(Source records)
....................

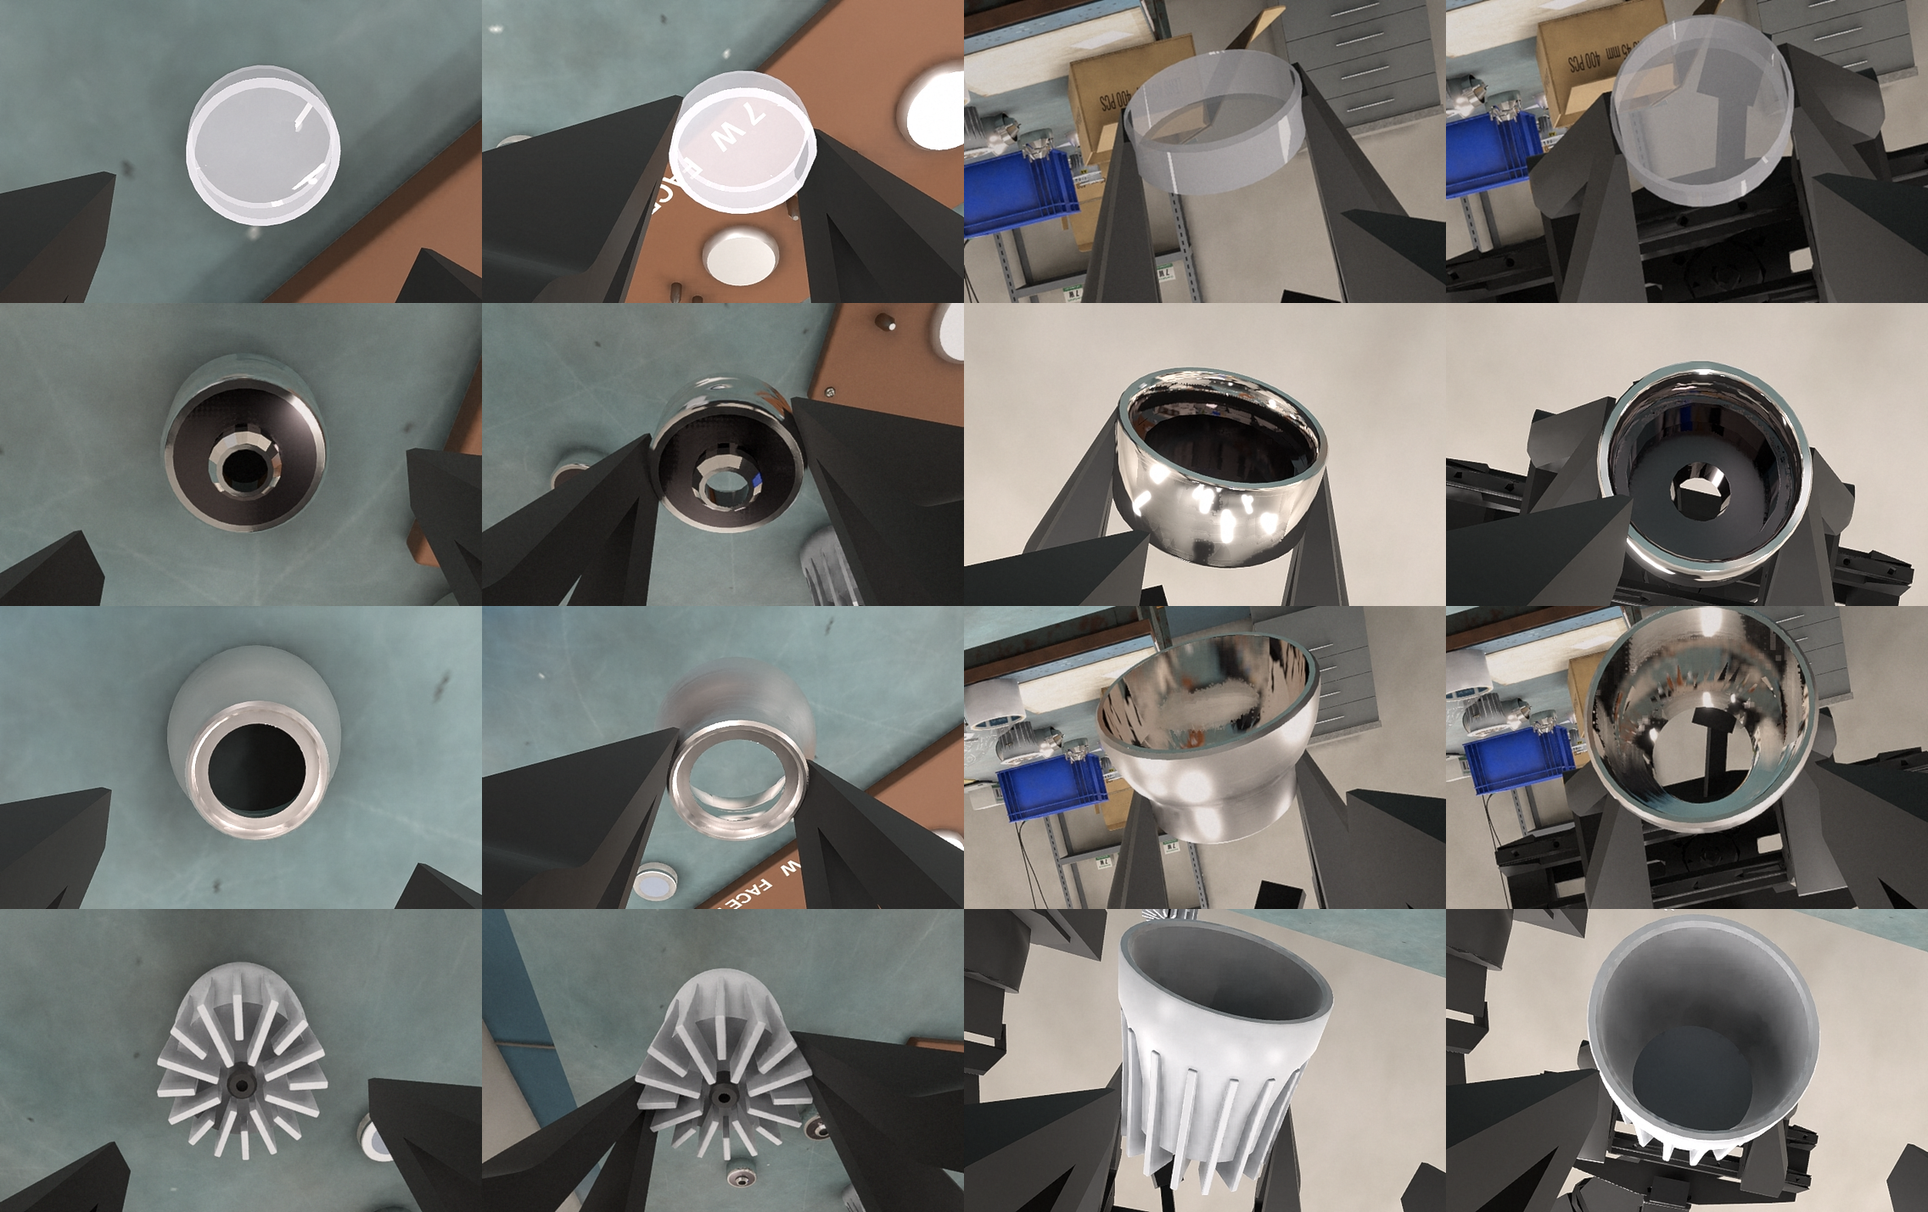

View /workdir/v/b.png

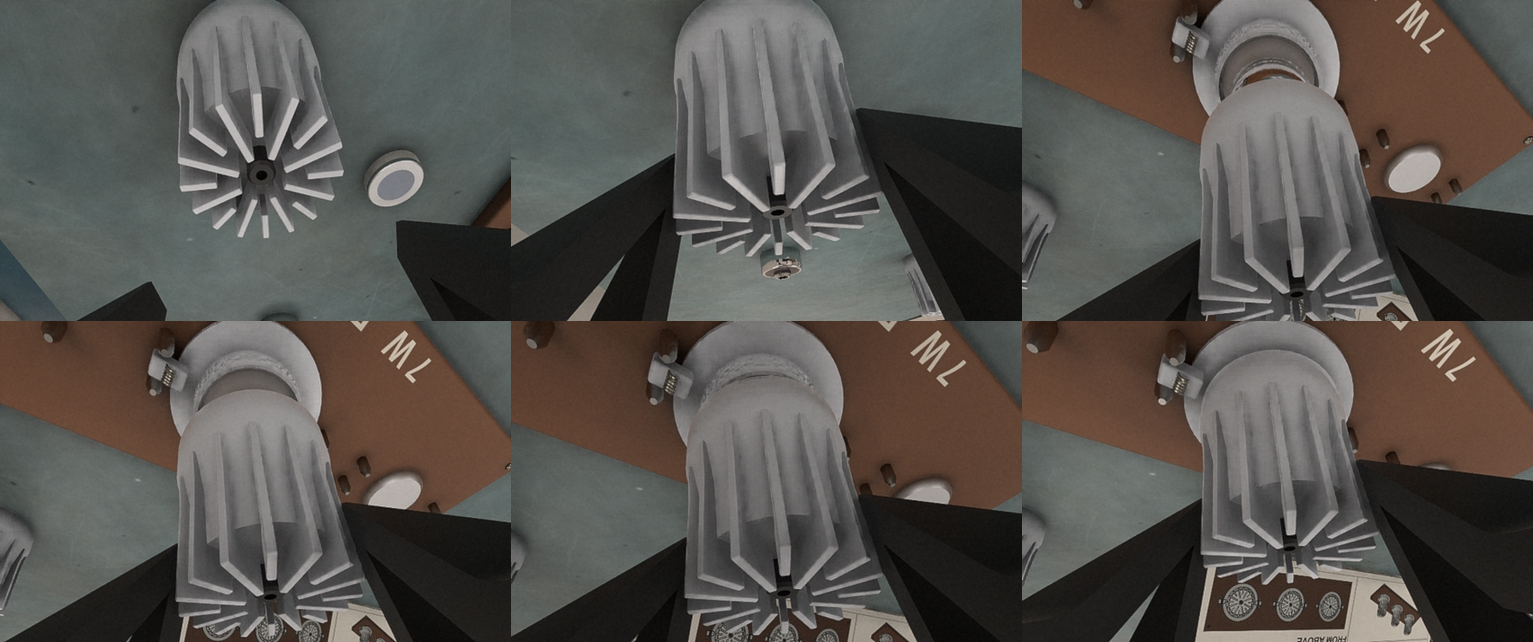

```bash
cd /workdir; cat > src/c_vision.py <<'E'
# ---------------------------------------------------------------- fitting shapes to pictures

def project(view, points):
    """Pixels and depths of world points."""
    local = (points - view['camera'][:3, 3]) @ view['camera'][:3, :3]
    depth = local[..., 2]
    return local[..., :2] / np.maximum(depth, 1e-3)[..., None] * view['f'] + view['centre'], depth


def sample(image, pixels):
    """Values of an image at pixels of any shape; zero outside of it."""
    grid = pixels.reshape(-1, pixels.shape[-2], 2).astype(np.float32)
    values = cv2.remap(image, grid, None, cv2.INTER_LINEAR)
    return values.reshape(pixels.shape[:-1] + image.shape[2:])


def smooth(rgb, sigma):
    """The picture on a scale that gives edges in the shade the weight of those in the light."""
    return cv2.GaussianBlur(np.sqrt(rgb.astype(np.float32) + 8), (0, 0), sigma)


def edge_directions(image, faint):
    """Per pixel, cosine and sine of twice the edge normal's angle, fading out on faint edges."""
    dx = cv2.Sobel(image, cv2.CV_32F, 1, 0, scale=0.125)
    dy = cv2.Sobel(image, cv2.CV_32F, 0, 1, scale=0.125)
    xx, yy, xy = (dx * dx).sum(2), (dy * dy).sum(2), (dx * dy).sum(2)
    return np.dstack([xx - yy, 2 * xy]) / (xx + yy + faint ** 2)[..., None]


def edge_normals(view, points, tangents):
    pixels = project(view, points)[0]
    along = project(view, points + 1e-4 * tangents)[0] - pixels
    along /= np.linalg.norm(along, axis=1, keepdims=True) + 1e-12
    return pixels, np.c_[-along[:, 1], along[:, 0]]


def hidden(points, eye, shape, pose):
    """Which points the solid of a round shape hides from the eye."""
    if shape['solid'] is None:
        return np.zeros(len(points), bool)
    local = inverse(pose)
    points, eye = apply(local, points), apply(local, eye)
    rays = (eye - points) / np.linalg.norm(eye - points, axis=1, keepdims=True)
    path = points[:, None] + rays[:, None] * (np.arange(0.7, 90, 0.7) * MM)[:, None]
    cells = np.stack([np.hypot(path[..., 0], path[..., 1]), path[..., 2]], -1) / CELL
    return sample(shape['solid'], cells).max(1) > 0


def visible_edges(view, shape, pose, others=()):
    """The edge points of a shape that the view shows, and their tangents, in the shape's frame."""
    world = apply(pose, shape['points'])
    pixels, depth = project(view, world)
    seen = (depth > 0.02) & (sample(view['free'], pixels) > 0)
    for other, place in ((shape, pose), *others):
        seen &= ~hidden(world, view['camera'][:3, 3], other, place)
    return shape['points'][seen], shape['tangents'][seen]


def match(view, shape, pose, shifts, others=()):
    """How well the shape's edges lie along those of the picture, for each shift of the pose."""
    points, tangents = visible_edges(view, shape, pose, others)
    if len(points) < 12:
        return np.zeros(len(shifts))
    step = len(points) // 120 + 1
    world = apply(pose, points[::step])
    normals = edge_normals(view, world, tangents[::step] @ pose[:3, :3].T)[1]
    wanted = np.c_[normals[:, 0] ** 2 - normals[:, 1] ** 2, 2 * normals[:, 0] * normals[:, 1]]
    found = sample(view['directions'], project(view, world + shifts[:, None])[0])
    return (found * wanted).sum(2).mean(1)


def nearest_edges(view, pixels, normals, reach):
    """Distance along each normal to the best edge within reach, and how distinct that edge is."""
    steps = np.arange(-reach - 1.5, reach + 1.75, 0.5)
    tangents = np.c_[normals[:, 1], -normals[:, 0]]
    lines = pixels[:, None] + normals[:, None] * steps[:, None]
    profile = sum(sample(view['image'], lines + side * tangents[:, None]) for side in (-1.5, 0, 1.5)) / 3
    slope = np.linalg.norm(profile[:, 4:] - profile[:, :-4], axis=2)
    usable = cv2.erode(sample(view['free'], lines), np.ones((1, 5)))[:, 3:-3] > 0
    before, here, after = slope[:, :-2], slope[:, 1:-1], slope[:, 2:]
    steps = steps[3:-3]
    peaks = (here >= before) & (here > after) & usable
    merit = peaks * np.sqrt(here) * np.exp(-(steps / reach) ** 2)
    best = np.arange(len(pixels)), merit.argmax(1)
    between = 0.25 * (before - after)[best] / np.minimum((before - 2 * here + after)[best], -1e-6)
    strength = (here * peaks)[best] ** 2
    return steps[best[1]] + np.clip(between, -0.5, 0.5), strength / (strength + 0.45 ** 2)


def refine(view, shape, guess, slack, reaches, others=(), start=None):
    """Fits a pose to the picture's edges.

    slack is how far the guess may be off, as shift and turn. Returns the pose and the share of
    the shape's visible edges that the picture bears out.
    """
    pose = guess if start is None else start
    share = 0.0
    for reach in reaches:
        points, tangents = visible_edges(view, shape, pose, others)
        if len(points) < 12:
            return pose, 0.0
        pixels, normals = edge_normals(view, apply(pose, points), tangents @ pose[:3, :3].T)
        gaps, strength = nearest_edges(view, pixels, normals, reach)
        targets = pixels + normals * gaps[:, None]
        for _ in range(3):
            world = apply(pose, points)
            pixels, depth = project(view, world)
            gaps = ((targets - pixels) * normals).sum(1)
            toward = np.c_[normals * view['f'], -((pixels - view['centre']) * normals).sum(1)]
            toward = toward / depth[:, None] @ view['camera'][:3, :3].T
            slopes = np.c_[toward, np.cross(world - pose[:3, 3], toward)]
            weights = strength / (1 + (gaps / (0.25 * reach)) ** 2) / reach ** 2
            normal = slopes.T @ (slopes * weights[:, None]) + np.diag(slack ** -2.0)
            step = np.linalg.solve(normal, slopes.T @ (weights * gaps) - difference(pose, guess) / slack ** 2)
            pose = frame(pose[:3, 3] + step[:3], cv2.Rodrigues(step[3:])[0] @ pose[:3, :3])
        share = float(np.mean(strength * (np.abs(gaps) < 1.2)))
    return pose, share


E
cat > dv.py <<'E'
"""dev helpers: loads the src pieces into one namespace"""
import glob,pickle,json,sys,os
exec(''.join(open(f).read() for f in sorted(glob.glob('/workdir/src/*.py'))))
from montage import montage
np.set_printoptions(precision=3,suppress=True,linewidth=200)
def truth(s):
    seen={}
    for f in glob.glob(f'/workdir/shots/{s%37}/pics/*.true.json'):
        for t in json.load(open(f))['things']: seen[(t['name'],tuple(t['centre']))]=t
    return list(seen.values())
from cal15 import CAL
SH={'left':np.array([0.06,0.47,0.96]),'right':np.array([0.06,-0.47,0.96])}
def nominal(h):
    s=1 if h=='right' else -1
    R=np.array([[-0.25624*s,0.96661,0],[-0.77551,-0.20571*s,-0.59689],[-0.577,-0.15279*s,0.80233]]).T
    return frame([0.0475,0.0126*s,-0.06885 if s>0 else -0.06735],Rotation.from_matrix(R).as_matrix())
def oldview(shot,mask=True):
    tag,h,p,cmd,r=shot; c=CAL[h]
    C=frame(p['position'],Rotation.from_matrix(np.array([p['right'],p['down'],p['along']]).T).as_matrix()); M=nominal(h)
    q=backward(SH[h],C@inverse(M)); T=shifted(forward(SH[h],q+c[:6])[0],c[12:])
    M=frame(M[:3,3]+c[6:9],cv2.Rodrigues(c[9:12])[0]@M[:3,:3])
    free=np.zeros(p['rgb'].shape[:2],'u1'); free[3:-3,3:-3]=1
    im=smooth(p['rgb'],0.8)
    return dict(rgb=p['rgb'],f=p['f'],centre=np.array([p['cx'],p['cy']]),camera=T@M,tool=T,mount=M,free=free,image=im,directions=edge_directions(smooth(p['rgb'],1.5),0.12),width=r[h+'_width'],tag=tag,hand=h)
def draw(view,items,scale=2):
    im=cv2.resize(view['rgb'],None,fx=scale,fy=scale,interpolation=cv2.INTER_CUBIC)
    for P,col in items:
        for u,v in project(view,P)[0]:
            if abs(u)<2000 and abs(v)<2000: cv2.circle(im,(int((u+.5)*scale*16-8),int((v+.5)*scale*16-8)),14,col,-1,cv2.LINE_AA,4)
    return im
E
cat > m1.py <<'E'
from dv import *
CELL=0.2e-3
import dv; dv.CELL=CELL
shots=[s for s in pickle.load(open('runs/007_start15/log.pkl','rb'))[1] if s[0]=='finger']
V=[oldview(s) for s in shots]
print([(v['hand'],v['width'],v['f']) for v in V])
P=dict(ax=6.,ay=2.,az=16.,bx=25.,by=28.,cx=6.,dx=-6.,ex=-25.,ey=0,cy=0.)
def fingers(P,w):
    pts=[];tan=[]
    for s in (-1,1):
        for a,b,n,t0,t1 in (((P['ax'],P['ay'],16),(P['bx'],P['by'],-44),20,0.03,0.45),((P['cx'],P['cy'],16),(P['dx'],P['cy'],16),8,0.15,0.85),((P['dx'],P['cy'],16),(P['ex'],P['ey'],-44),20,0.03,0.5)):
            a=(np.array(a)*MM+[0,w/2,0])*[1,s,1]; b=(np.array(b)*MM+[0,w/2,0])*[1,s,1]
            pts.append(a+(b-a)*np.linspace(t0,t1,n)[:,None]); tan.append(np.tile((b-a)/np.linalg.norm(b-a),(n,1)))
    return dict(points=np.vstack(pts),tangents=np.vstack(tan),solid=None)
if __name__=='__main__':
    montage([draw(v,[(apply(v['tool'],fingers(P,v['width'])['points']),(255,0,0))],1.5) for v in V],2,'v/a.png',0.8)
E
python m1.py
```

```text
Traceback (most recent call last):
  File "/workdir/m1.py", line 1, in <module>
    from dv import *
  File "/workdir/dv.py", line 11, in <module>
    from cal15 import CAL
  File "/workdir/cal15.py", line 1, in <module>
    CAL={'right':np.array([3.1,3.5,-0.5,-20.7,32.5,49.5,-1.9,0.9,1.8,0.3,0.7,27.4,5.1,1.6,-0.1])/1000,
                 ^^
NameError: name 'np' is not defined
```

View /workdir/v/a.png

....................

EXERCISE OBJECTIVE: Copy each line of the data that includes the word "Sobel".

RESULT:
    dx = cv2.Sobel(image, cv2.CV_32F, 1, 0, scale=0.125)
    dy = cv2.Sobel(image, cv2.CV_32F, 0, 1, scale=0.125)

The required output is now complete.